CRITICAL ACCOUNTING POLICIES AND ESTIMATES
In December 2001, the Securities and Exchange Commission (the "SEC") issued
an advisory requesting that all registrants describe their three to five most
"critical accounting policies". The SEC indicated that a "critical accounting
policy" is one which is both important to the portrayal of the Company's
financial condition and results and requires management's most difficult,
subjective or complex judgments, often as a result of the need to make estimates
about the effect of matters that are inherently uncertain. The Company believes
that the following accounting policies fit this definition:
ALLOWANCE FOR DOUBTFUL ACCOUNTS. The Company maintains an allowance for
doubtful accounts for estimated losses resulting from the inability of its
customers to make required payments. If the financial condition of the
Company's customers were to deteriorate, resulting in an impairment of
their ability to make payments, additional allowances may be required.
INVENTORIES. The Company's inventories are stated at the lower of cost
(first-in, first-out) or market.
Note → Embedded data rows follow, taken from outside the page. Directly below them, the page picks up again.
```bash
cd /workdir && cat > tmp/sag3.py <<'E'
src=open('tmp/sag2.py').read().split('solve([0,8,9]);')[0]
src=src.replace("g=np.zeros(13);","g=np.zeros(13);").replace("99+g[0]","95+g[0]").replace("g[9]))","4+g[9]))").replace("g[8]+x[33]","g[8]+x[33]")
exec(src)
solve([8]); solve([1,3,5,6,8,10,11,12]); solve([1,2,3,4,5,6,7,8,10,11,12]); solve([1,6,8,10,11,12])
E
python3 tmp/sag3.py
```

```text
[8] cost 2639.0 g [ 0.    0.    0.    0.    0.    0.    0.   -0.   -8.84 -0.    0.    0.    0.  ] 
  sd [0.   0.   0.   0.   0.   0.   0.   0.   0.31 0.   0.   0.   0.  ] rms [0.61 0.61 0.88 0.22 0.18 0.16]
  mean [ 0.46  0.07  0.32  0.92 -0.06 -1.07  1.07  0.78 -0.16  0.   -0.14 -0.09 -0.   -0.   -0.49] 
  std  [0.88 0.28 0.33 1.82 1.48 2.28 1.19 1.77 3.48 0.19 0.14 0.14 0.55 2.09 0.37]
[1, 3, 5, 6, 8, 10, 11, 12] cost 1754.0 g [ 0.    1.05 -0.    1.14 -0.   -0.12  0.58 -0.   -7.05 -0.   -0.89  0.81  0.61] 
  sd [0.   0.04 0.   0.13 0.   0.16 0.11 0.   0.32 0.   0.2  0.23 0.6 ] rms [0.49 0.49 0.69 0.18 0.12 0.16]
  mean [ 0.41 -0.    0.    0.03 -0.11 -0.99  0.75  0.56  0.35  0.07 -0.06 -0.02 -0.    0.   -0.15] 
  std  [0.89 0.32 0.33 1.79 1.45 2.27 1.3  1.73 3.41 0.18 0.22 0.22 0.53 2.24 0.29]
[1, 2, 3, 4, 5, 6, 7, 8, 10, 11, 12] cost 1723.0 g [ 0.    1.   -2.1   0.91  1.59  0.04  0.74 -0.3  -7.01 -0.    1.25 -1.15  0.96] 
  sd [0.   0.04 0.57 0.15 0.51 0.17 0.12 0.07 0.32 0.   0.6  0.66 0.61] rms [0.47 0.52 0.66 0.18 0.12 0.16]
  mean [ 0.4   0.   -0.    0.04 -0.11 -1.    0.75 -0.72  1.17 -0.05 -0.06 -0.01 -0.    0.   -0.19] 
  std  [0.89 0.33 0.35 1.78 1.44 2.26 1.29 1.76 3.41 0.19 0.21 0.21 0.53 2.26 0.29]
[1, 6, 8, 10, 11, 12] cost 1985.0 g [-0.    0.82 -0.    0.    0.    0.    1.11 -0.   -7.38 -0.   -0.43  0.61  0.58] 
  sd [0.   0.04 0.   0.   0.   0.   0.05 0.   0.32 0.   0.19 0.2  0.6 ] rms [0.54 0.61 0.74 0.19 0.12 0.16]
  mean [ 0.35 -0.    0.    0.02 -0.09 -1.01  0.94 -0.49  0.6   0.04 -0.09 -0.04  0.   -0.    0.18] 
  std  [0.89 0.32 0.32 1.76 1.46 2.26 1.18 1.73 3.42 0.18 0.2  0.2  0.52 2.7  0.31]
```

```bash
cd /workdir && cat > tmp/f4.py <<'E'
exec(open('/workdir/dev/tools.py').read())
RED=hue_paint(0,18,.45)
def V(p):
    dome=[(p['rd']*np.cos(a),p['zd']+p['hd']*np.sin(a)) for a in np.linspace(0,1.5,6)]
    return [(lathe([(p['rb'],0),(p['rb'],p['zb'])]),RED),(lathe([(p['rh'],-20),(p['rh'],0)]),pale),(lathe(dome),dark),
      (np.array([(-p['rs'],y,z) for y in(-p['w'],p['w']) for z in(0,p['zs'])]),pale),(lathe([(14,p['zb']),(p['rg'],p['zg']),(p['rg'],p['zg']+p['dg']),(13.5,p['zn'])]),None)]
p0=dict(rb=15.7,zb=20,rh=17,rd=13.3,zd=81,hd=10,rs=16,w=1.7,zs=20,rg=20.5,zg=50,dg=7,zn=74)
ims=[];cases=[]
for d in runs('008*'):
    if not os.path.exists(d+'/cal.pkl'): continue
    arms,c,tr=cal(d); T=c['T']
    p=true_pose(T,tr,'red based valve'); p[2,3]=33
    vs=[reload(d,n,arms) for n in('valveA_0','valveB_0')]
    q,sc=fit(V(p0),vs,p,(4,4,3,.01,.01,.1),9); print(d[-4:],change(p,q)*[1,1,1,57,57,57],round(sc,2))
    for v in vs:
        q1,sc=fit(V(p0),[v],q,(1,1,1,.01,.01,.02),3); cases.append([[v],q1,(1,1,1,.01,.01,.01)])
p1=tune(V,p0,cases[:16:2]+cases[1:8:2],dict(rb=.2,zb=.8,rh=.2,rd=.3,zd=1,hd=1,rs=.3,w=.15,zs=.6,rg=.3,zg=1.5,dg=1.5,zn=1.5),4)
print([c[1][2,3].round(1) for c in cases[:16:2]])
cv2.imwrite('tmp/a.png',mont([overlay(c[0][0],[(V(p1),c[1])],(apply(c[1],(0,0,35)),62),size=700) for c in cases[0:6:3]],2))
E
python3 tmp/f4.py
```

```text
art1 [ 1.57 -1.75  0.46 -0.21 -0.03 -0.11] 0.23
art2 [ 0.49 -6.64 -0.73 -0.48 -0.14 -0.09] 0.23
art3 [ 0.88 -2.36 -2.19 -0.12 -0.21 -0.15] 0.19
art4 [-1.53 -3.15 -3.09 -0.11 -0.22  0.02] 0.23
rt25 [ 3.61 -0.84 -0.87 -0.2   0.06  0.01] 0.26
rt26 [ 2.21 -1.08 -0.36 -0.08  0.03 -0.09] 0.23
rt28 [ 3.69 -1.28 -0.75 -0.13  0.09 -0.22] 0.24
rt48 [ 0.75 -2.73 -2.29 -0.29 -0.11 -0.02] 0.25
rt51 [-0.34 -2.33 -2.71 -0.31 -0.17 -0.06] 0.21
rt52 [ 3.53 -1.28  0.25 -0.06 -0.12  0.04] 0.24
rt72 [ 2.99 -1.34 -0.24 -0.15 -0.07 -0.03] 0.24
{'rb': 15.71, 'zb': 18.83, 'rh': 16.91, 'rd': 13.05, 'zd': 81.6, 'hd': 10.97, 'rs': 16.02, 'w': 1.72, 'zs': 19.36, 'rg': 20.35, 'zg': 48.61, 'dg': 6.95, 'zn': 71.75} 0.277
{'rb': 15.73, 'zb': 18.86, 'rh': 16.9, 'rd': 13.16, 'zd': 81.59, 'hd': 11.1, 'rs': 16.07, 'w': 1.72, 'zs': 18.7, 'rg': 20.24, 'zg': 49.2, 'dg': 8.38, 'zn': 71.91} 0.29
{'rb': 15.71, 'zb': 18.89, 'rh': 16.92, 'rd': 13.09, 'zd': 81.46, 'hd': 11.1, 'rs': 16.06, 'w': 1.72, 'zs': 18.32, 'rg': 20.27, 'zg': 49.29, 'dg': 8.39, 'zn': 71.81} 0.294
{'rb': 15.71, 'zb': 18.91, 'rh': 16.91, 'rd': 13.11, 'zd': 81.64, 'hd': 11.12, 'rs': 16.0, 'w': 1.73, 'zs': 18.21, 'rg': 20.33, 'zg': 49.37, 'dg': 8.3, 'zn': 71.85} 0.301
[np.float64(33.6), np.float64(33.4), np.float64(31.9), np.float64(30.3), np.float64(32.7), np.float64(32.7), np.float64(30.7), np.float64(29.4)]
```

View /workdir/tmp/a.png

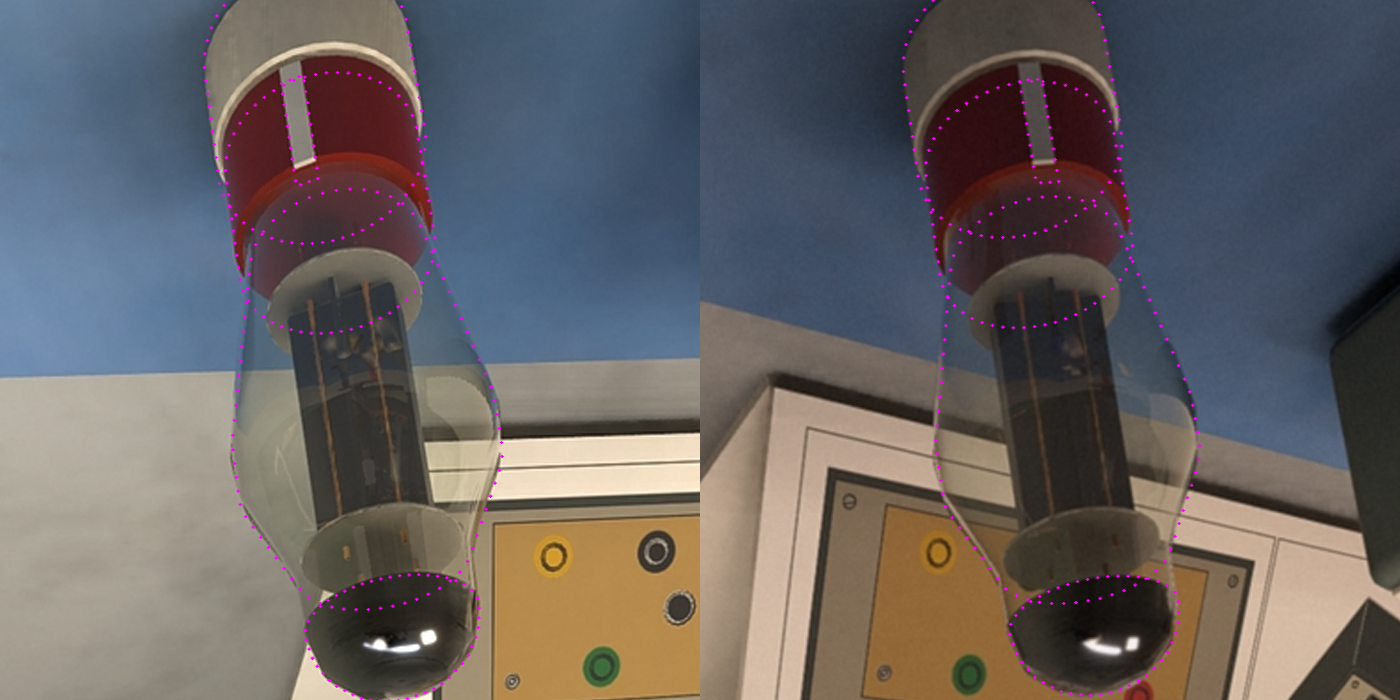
The Company identifies slow moving or
obsolete inventories and estimates appropriate loss provisions related
thereto. Historically, these loss provisions have not been significant;
however, if actual market conditions are less favorable than those
projected by management, additional inventory write-downs may be required.
GOODWILL AND TRADEMARKS. Goodwill and trademarks are reviewed for
impairment annually, or more frequently if impairment indicators arise.
Goodwill is required to be tested for impairment between the annual tests
if an event occurs or circumstances change that more-likely-than-not reduce
the fair value of a reporting unit below its carrying value. An indefinite
lived intangible asset is required to be tested for impairment between the
annual tests if an event occurs or circumstances change indicating that the
asset might be impaired. The Company believes at this time that the
carrying values continue to be appropriate.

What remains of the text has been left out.